Между тем «старая гвардия» гринго, в том числе и Лейла, оставалась в стороне от всего этого, с горечью наблюдая, как их маленький рай превращается в бедлам. Они уже не были молоды – кому-то сорок, пятьдесят а то и больше лет, как Лейле. Новые переселенцы были подобны дыму, что принес ветер с чужих пожарищ. Они налетали, как саранча, не чувствуя ни земли, ни людей, потративших долгие века на ее преобразование. Большинство чужаков выветривалось, как все тот же дым.

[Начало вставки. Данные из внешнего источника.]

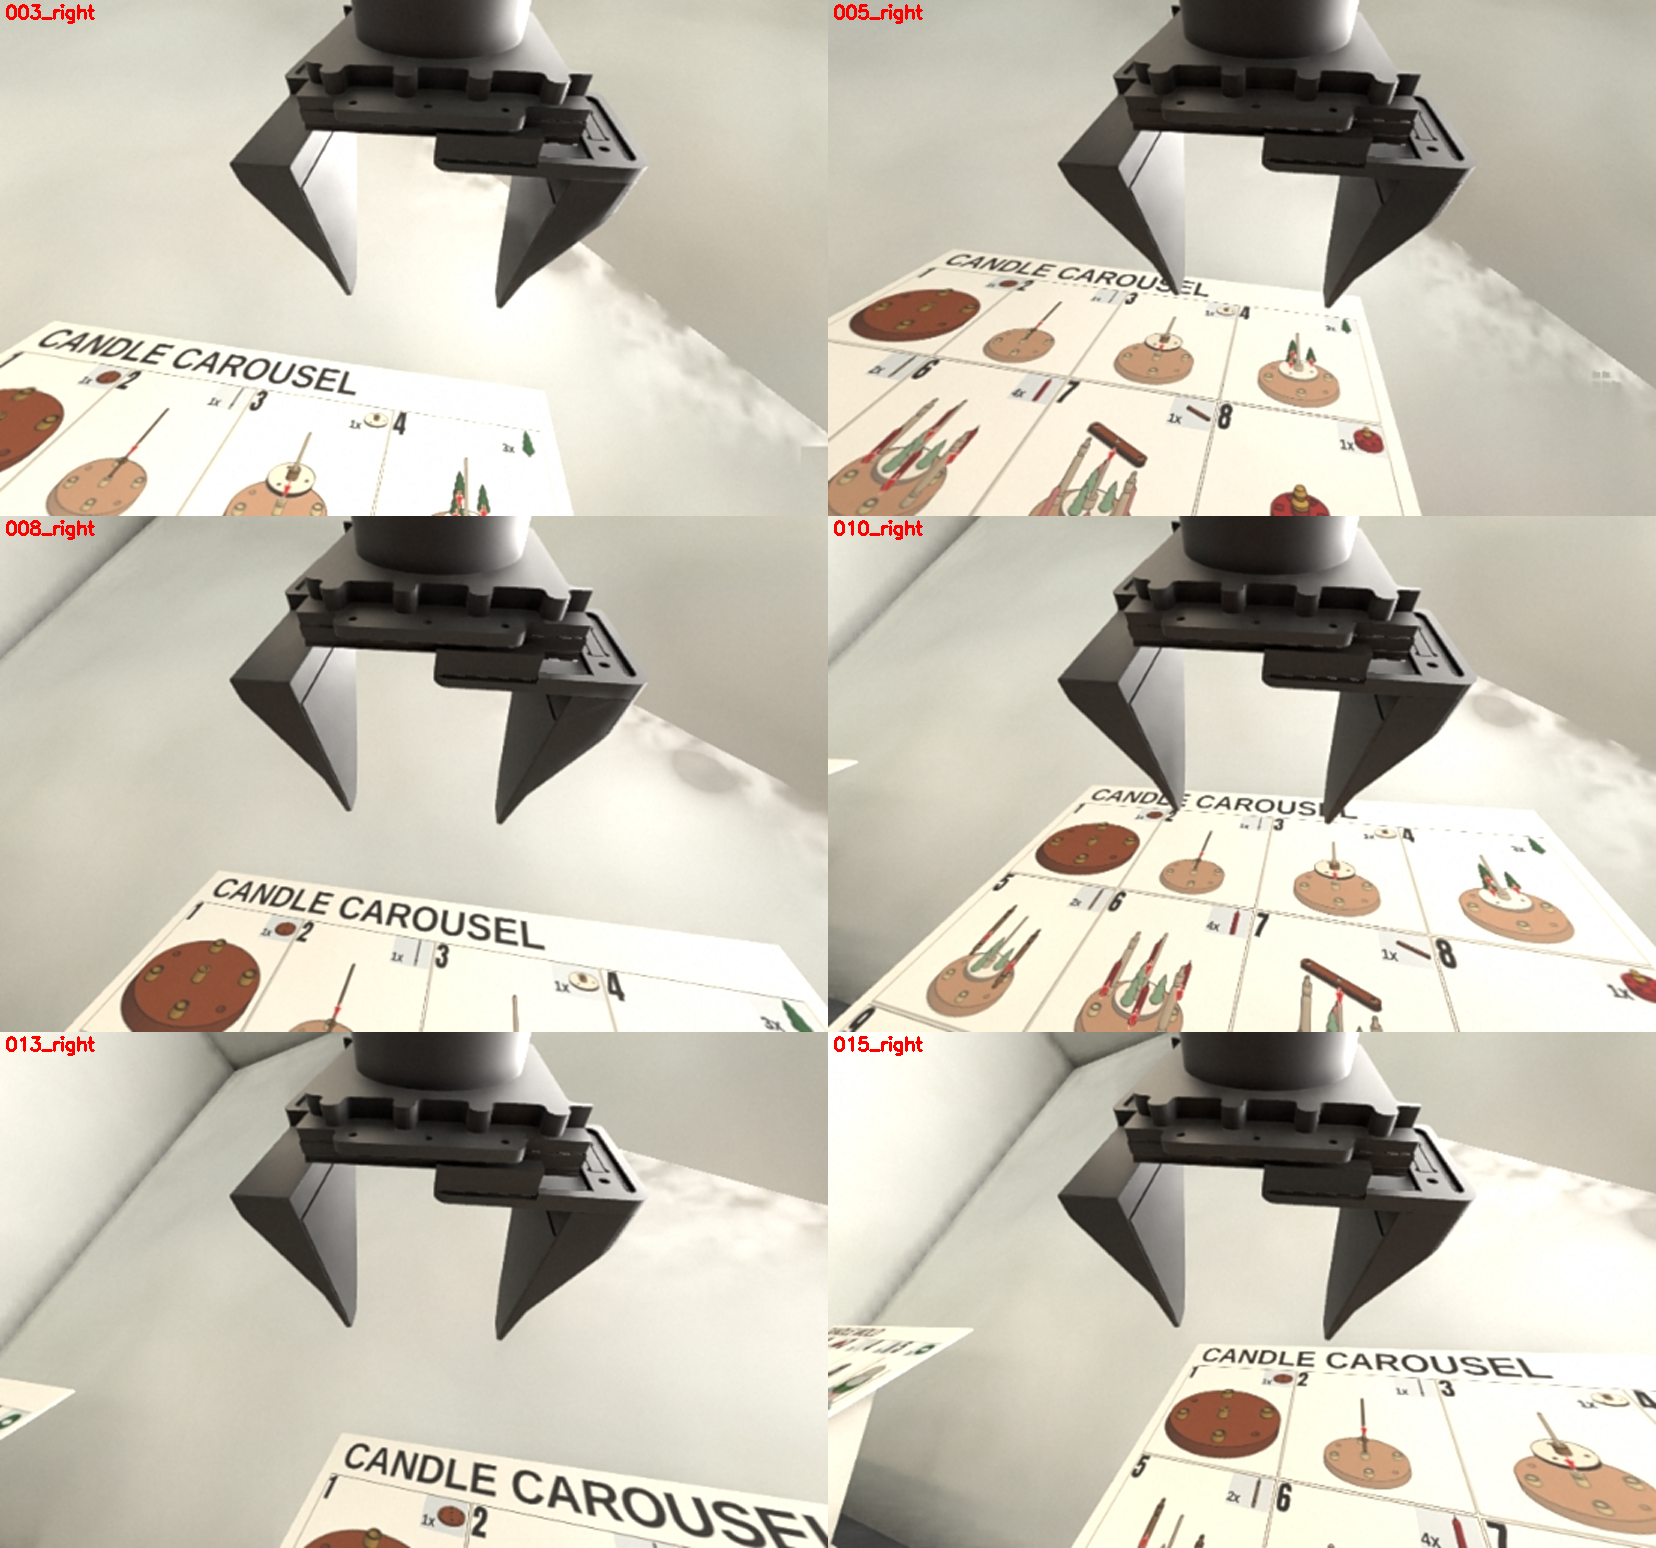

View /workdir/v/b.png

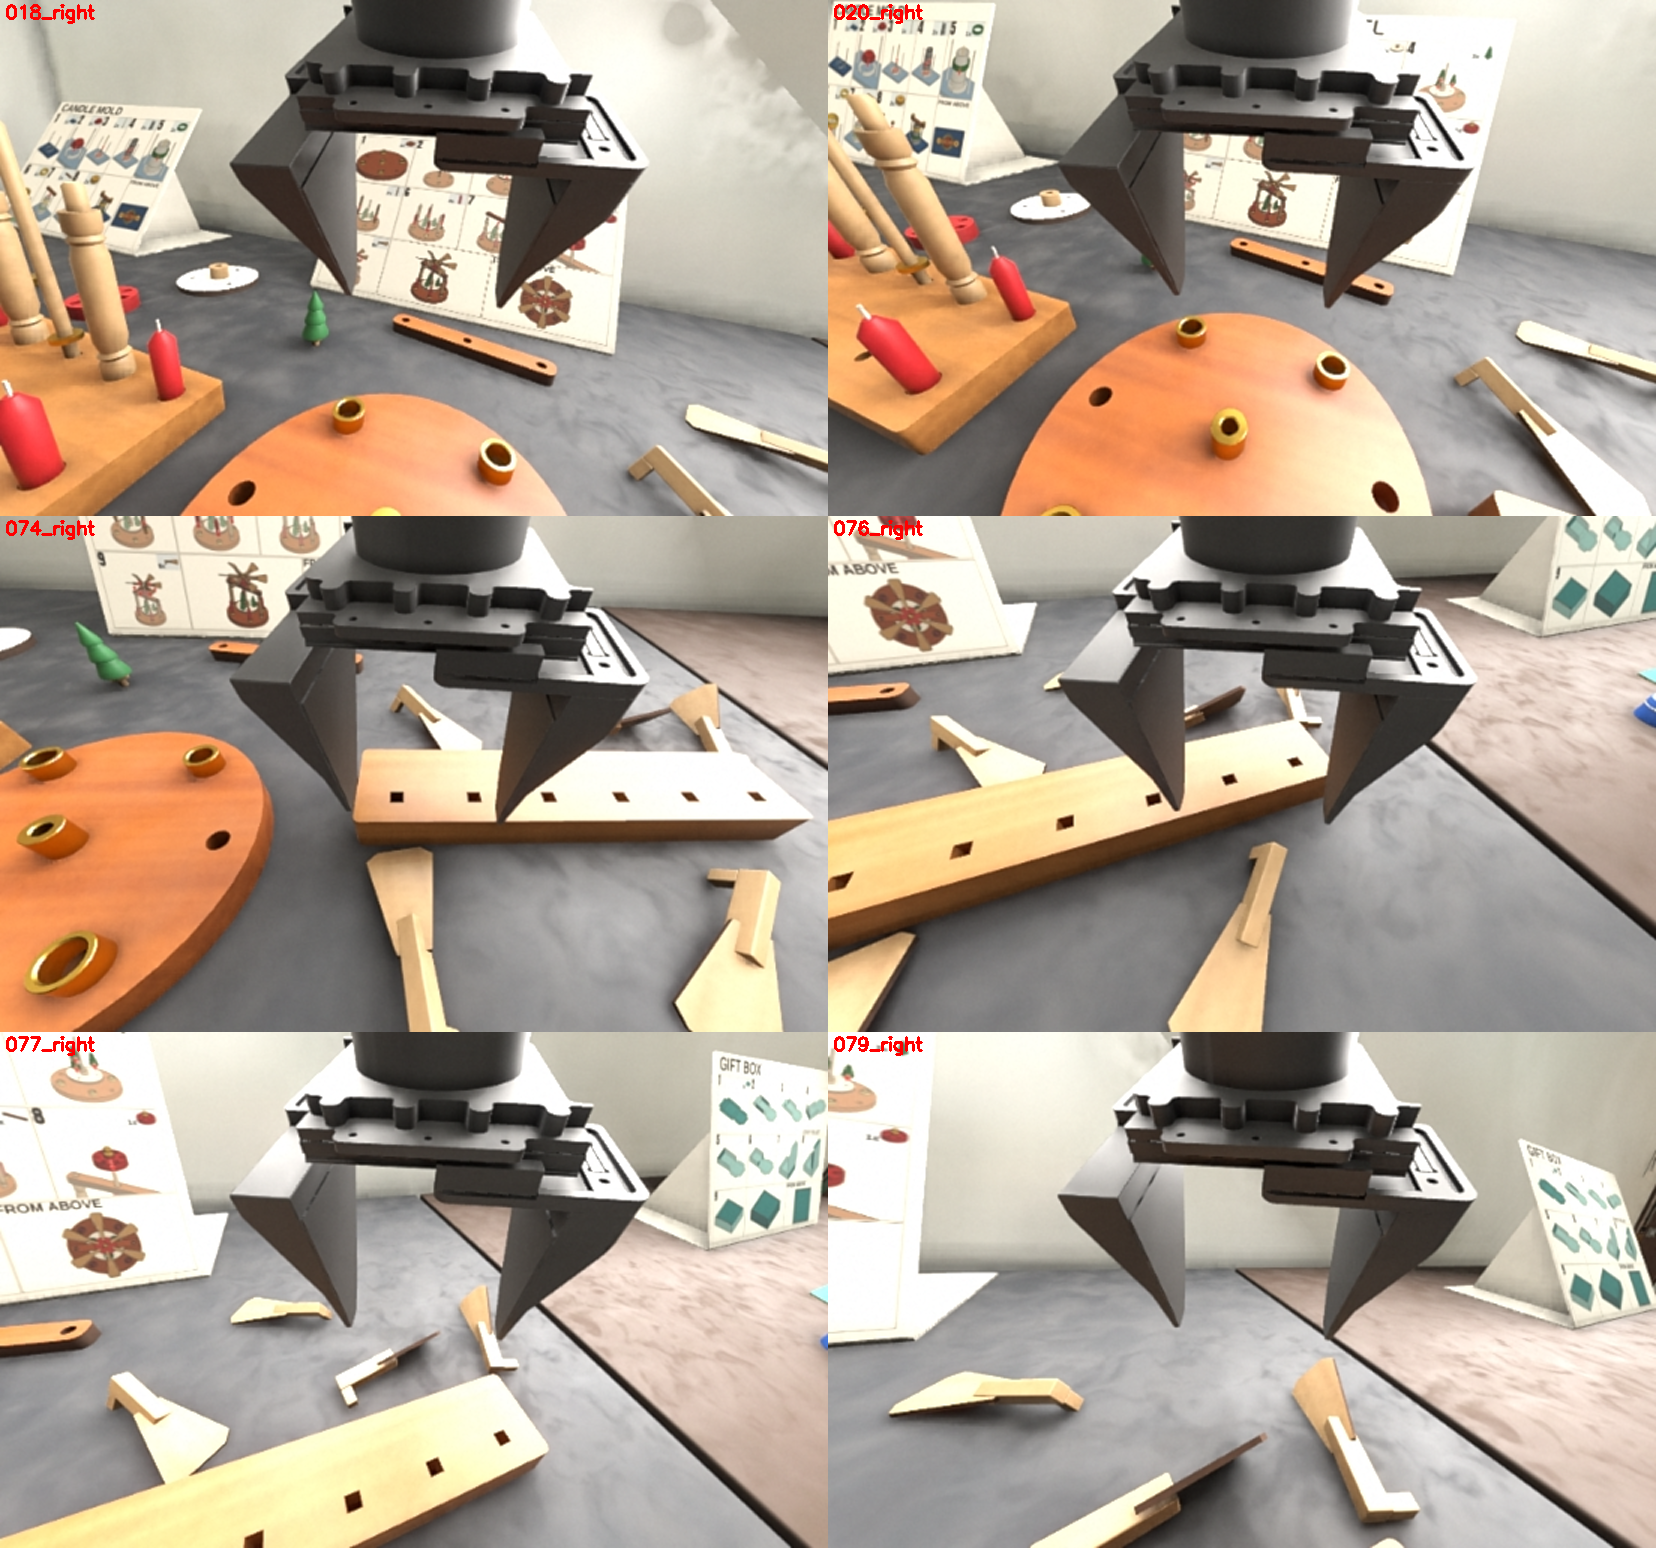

Иные оставались и открывали собственные лавки, заделываясь врачевателями, ювелирами, изготовителями флейт, барабанов и одежды «тай-дай». Спадала одна волна переселенцев, а следом за ней накатывала другая. И мало кто утруждал себя изучением испанского.

Все истории этих разномастных и уже немолодых персонажей, осевших в Эсперансе на заре так называемого «нашествия» гринго (из Франции, Германии, Чешской Республики и, конечно же, США) имели одно сходство. За редким исключением, люди бежали от своего прошлого, стремясь начать жизнь заново, и не очень-то распространялись о причинах. Неважно, кем они были прежде и из какой страны приехали. С прошлым они уже распрощались.

Самым мощным представителем старой гвардии была Андромеда, основатель центра медитации с месячными курсами Sanacion Espiritual[96]. За многие годы эти курсы посетили несколько тысяч путешественников. Центр располагался на большом участке земли, который тянулся вверх от озера вплоть до центральной части Эсперансы.